My heart does a strange stutter. I ignore it.
“Because,” I counter, looking straight into his eyes, “you’ve just turned up on my doorstep shot, for god knows what reason, and the last thing I need is to be dragged into something I have no interest being in.”
I clear away the detritus from around him, dropping it all into a plastic bag to dispose of.
"Yes. I patched you up. You rest. Then you go. That's how this works."
"If you say so."
I stand, gathering the bloody gauze and used supplies. "I do say so. This is my home. You're a guest. A temporary guest."
"Okay."
He says it easily, but something in his tone makes me think he's lying.
I dispose of the medical waste and throw his shirt in the washing machine before washing my hands thoroughly in the kitchen sink. I let the hot water run longer than necessary. My hands are shaking now that the adrenaline is fading.
What the hell did I just do?
I let a bleeding stranger into my home. A man with a gunshot wound who refuses to go to the hospital. A man who might be running from something, or someone, far more dangerous than I want to be involved in.
This is insane.
But when I turn around, he's still there on my couch, breathing and bandaged and watching me with those winter-cold eyes, and I know I've already made my choice.
"You need water," I say, filling a glass. "And something for the pain. I have ibuprofen."
"That'll do."
I bring him both. He takes them without comment, swallowing the pills dry before drinking the water in three long pulls.
"Thank you," he says quietly.
"Don't thank me yet. You might still die of infection."
"Optimistic."
"Realistic." I cross my arms, suddenly aware of how close I'm standing. How large he is, even injured and slumped on the couch. How the air between us feels thick with anticipation.
I pull out my old blood pressure machine and oximeter, making a note of his observations. They aren’t bad, considering…
"You should sleep," I say. "I'll check your observations and bandages in a few hours."
"Where will you sleep?"
"My bed. You're on the couch."
He nods, eyes already drifting closed. "Fair."
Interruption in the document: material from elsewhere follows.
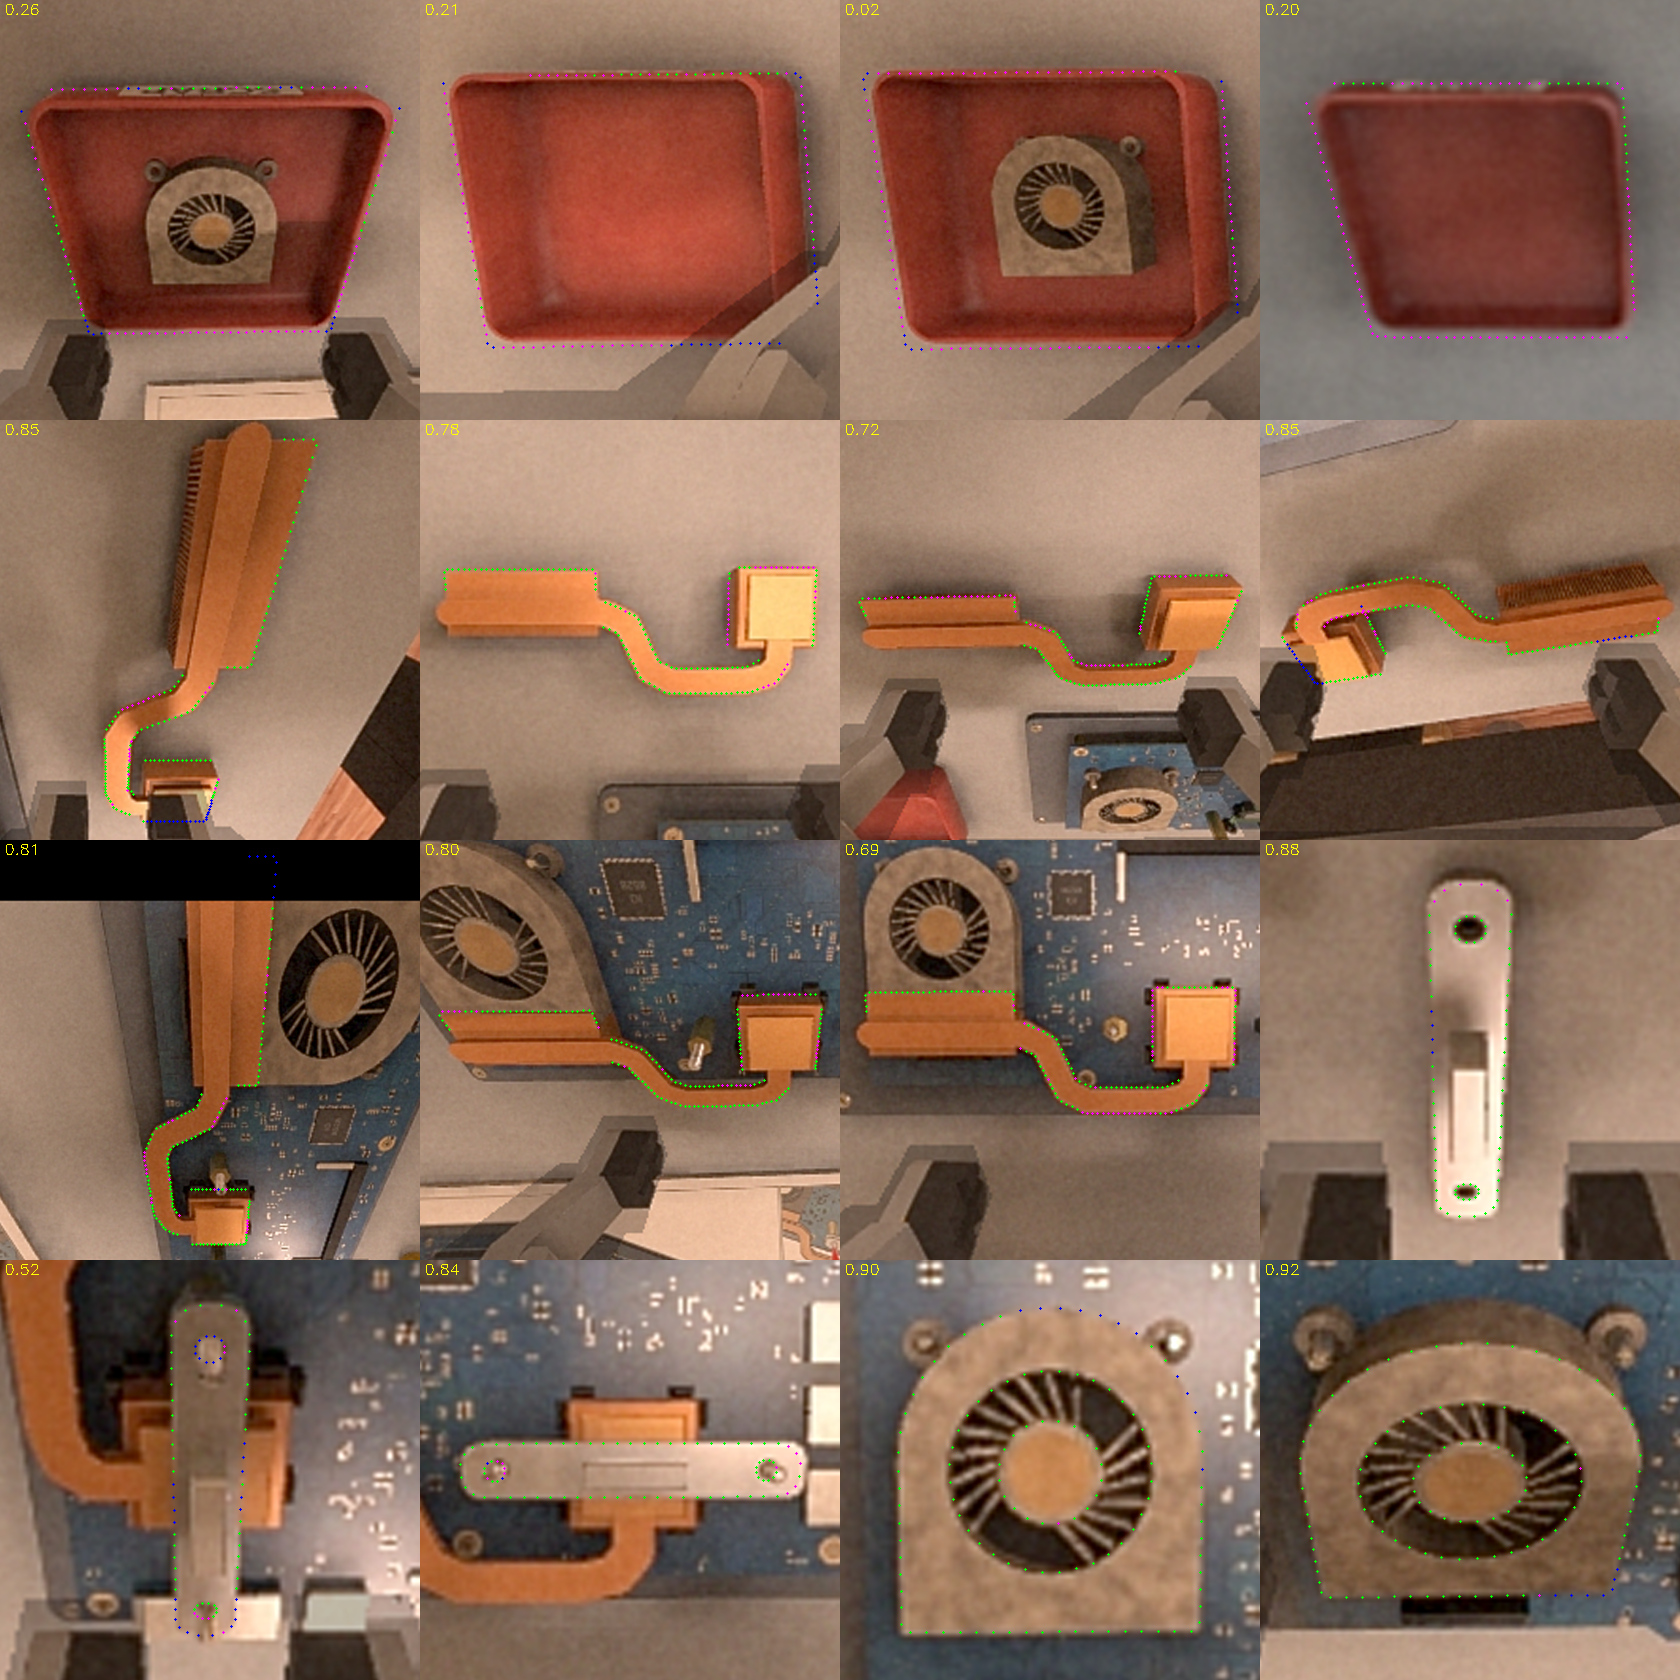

I watch him for a moment longer. His breathing evens out, the tension in his shoulders easing as exhaustion takes over. He almost looks peaceful.
The tattoos that cover his skin tell a different story. Symbols I don't recognize. Words in a language I can't read. This is a man who lives in a world I know nothing about.
I splay open my hand, hovering it over his left pectoral, beneath the dressing that is already showing signs of the wound beneath. My hand barely covers him and draws my attention to scars that are almost hidden between the blooms of ink beneath his skin.
Taking a deep breath, I straighten up. What was I thinking letting him in here?
Returning downstairs, I wipe the smears of blood from the doorstep and window, and deadbolt the door. I clean the drops from the floor and gather up my laptop.
Turning off the lights, I head to my bedroom, leaving the door cracked so I can hear if he needs anything.
In the dark, lying in my bed, I stare at the ceiling and try to process what just happened.
A stranger was bleeding on my doorstep, and I let him in.
I treated his wounds and made sure he was safe.
And now he's in my home, sleeping on my couch, and something in my gut tells me that one night won't be enough. Not for him.
I'm too tired to think about it now. Too numb from months of exhaustion and stress and pretending the numbers will somehow fix themselves if I just keep pushing through.
Tomorrow I'll worry about what I've done.
Tonight, I just need to sleep.
I close my eyes and try to ignore the awareness prickling at the base of my spine. The knowledge that everything just changed, and there's no going back.